El académico de número reflexiona sobre la revolución indigenista y plurinacional que recorre nuestra región en una columna de El Líbero.
Hay quienes afirman que la revolución latinoamericana de inspiración marxista hoy sólo es tema para memoristas.
Creo que es un buen deseo -un wishful thinking, para que me entiendan- de los demócratas variopintos. Parafraseando el lema castrense “el mando nunca muere”, esos procesos nunca desaparecen. Mutan en proyectos del mismo espíritu con nuevas encarnaciones, mientras sus jefes derrotados procrean a sus descendientes o sobreviven como “samuráis cesantes”, según la cruda descripción del excastrista Regis Debray.
Una retrospectiva simple lo confirma. En poco más de medio siglo hubo tres grandes proyectos frustrados: la transición revolucionaria desde las instituciones, liderada por Salvador Allende; la revolución armada continental, catalizada por Fidel Castro, y la revolución bolivariana de Hugo Chávez, con elecciones intervenidas y ejército militante.
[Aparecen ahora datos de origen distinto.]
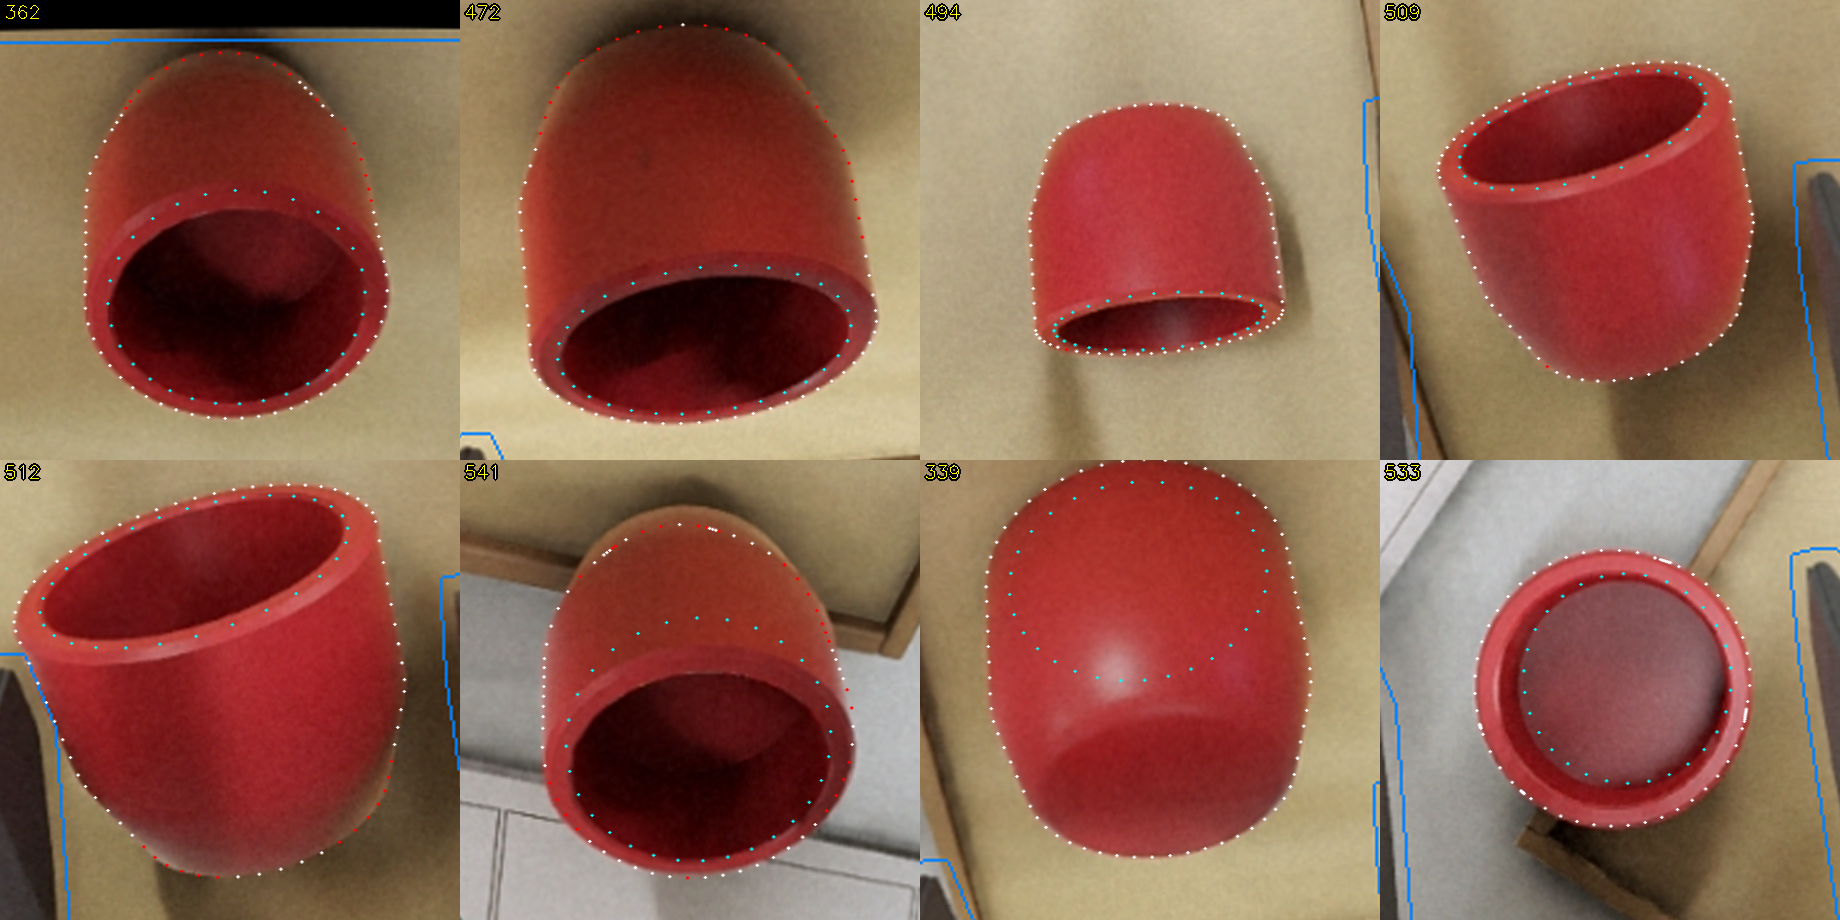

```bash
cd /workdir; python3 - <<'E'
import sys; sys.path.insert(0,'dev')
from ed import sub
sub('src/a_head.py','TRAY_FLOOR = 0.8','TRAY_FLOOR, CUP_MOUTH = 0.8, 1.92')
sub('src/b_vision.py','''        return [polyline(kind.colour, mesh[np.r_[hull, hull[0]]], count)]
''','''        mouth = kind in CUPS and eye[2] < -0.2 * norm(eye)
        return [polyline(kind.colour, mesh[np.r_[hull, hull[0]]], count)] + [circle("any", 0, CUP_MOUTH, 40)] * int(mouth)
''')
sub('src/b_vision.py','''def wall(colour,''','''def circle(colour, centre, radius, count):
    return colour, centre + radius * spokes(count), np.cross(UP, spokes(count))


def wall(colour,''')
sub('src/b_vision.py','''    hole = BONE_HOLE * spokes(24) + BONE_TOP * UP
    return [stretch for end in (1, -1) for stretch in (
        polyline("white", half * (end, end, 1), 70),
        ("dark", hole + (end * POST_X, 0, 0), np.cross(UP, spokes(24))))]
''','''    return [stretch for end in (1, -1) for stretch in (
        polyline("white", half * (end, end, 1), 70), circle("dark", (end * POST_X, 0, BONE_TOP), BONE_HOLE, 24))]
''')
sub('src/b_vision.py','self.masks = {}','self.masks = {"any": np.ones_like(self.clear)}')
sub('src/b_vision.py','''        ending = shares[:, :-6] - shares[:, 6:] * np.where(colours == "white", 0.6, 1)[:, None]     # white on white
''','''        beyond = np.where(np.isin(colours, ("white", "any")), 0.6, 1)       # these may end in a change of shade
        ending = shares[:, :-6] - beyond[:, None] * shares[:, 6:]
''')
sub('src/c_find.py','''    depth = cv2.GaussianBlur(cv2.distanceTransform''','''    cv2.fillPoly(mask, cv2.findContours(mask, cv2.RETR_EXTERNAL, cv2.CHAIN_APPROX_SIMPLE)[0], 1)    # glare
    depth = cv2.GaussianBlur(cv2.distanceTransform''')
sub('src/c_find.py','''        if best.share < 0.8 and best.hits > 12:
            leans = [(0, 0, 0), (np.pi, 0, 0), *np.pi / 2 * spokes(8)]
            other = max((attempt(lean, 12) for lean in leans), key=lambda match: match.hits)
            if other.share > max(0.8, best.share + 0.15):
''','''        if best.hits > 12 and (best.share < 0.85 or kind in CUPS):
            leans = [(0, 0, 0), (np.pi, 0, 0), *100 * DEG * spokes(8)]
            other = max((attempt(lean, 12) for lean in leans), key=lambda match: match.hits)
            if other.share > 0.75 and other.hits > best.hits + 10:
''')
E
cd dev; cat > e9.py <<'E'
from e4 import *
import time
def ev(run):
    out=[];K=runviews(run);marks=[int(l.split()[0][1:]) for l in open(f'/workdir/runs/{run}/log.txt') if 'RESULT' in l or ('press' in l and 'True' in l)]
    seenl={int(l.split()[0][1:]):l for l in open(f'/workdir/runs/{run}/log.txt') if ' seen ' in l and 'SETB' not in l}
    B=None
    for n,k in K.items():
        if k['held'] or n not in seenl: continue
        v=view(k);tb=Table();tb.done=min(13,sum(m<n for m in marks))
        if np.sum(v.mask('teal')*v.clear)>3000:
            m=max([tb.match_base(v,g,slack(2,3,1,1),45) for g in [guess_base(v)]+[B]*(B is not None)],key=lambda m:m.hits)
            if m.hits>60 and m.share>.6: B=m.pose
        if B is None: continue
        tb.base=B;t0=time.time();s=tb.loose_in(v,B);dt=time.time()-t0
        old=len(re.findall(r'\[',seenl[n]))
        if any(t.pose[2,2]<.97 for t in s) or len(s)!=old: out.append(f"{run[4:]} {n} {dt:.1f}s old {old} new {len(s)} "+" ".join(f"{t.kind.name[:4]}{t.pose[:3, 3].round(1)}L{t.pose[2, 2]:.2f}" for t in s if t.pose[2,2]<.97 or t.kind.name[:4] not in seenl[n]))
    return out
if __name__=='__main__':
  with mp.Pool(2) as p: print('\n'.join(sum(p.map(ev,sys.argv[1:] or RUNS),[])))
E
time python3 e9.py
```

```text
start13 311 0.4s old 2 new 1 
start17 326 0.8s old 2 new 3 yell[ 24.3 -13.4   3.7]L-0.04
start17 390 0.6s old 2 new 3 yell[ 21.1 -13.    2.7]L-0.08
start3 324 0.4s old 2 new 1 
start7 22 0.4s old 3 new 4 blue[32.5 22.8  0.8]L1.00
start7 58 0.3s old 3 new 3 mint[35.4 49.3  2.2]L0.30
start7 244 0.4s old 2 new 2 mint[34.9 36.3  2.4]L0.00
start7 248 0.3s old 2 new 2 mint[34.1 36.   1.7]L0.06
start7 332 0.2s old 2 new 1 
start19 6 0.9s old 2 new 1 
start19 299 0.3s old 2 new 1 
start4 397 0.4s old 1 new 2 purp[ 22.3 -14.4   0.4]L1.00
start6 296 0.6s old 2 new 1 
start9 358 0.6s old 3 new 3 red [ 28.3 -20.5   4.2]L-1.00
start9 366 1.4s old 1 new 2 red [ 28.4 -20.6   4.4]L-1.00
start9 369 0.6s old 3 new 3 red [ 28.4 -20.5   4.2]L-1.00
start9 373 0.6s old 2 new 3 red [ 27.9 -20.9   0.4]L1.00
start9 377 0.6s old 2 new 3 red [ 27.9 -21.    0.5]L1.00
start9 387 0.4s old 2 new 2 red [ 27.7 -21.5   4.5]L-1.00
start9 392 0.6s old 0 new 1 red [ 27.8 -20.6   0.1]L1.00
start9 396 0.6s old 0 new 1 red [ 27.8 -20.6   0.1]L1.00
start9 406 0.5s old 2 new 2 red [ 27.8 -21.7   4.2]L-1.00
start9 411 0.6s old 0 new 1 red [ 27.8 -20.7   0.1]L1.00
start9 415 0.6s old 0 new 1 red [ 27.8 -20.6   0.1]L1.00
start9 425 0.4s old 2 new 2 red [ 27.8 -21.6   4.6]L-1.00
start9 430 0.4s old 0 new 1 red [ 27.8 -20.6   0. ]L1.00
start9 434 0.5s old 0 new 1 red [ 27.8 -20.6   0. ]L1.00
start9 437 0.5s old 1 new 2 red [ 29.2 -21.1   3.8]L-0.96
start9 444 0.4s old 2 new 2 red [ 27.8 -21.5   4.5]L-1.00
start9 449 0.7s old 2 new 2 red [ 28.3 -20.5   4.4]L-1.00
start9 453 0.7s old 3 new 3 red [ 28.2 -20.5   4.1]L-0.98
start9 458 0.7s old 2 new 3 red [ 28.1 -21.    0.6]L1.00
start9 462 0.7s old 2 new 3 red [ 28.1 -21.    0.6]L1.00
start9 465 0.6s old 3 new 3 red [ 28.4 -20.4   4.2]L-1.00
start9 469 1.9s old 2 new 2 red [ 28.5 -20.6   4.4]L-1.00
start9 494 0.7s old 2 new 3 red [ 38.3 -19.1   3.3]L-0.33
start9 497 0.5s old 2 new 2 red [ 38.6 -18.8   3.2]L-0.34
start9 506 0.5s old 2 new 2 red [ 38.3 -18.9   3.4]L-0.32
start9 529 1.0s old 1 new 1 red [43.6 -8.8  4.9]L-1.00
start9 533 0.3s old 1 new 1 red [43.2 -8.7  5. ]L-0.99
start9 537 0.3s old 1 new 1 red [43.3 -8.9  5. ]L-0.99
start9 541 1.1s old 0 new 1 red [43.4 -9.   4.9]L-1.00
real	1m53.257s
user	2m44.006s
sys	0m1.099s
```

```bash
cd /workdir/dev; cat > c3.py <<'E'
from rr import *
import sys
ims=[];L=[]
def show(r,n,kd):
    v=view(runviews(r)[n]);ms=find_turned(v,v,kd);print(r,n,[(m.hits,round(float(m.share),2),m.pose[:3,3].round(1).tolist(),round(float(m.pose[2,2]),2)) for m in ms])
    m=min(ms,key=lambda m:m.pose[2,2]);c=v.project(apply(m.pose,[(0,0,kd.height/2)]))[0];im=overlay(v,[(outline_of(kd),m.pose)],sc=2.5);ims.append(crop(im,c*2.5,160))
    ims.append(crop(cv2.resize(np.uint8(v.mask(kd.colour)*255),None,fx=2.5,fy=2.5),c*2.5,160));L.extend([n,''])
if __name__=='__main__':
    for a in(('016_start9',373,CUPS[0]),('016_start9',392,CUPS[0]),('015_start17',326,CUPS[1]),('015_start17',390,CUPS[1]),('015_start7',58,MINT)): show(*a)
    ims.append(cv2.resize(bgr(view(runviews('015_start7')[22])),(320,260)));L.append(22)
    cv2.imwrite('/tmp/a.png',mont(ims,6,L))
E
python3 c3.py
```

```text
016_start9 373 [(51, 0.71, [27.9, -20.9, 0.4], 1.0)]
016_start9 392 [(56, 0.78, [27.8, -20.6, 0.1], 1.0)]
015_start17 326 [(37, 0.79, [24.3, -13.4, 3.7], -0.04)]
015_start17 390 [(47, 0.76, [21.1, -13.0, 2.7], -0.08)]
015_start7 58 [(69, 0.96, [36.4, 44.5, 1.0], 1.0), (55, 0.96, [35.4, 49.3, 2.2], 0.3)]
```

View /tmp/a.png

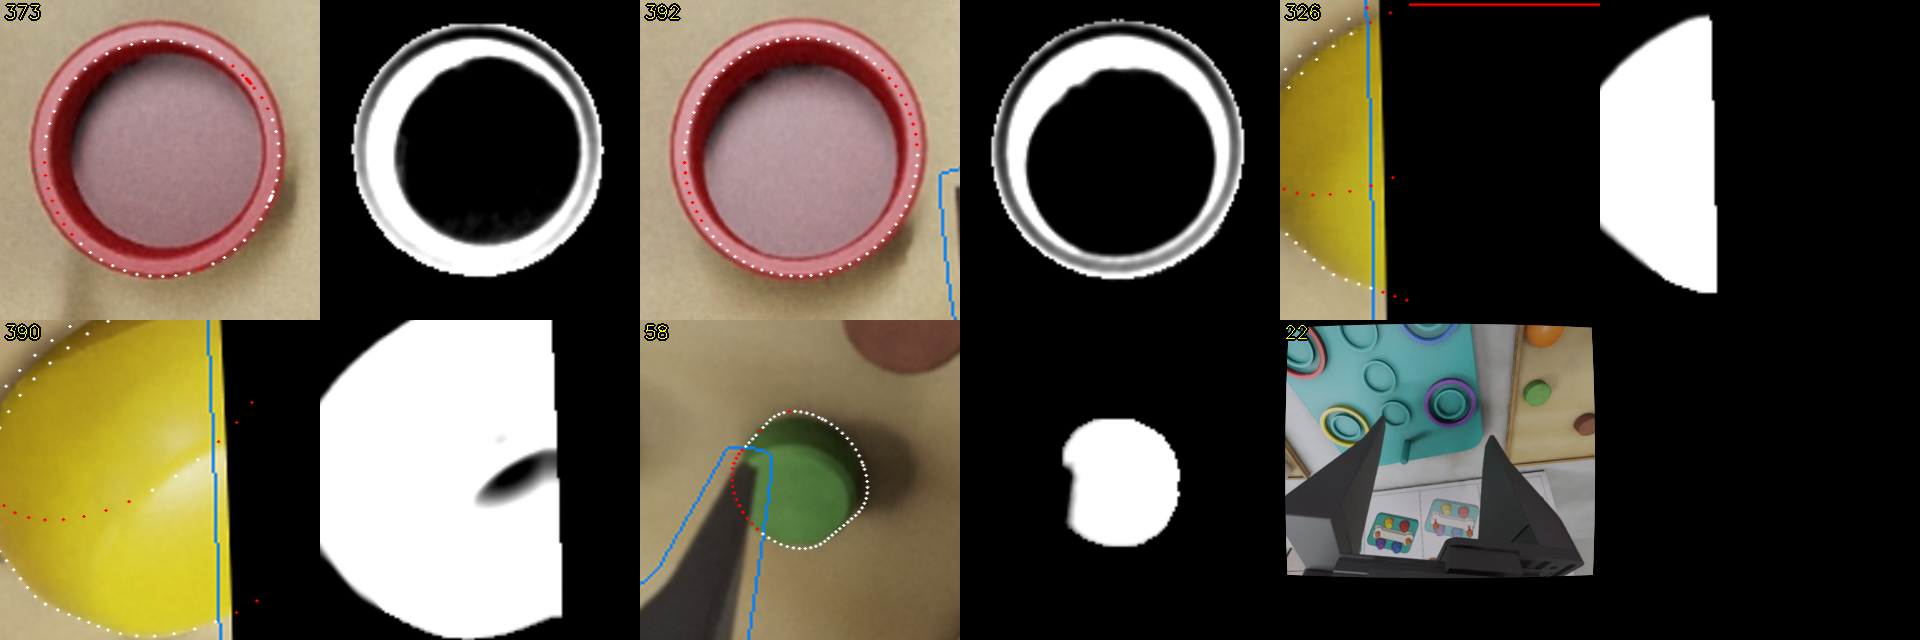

Por lo dicho, cuando se creía que la implosión de la Unión Soviética, la exitosa economía de mercado de China y la desastrosa performance de Nicolás Maduro marcaban el fin definitivo de las revoluciones marxianas, un combinado de ideólogos y políticos jóvenes extraía de sus rescoldos un nuevo fantasma: la revolución indigenista y plurinacional, que hoy recorre la región.